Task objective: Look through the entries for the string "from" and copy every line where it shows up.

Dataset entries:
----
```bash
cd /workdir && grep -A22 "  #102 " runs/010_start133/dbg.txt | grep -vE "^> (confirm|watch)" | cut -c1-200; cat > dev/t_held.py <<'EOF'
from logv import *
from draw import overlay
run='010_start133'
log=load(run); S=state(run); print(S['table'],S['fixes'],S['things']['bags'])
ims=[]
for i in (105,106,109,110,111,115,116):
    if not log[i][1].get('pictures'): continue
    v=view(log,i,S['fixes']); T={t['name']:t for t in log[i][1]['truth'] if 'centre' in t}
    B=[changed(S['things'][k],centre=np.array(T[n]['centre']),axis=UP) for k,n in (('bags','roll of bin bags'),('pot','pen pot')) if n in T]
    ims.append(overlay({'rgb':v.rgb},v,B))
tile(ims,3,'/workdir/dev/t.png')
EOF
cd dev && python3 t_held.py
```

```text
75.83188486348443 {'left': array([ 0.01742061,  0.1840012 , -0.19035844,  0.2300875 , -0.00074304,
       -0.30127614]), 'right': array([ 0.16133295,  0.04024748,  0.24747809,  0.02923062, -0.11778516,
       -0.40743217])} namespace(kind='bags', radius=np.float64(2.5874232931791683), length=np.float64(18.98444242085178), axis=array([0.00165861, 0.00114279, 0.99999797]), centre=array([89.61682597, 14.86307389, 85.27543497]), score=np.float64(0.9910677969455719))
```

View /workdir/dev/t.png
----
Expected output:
from logv import *
from draw import overlay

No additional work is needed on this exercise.